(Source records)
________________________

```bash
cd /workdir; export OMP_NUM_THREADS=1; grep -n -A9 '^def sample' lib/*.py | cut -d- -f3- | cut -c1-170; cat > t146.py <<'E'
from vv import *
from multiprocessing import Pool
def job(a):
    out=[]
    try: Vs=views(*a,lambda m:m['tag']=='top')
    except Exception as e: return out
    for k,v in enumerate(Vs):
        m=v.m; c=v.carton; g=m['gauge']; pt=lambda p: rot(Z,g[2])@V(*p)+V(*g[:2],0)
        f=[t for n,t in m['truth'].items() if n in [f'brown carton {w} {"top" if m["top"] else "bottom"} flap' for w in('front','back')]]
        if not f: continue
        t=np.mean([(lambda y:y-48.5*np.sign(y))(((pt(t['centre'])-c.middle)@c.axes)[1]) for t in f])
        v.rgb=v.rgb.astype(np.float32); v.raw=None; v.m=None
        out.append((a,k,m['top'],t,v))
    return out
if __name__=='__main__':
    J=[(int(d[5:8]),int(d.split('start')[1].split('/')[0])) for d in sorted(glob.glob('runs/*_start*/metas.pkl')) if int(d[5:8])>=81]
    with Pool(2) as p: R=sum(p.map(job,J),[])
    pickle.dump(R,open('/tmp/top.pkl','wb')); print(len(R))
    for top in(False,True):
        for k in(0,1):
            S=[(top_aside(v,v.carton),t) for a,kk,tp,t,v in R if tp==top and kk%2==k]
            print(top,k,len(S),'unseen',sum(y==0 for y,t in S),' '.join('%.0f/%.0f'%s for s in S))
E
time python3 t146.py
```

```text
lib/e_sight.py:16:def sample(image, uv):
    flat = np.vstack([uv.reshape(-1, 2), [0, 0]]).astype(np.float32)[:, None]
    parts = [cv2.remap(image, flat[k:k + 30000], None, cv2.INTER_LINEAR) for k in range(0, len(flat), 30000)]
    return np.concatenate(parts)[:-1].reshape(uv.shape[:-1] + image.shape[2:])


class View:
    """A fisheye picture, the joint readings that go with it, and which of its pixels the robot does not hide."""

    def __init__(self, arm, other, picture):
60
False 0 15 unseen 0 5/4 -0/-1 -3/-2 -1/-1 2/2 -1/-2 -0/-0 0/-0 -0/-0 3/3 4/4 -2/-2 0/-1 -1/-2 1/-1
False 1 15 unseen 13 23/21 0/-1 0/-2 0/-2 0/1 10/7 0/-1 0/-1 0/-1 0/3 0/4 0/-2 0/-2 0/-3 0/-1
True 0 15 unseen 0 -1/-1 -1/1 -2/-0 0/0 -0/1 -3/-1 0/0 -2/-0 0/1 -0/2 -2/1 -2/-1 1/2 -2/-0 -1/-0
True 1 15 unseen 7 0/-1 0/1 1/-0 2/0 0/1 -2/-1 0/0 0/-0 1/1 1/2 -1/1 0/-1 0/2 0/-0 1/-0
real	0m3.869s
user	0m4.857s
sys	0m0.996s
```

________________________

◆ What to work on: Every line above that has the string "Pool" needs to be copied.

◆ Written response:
from multiprocessing import Pool
    with Pool(2) as p: R=sum(p.map(job,J),[])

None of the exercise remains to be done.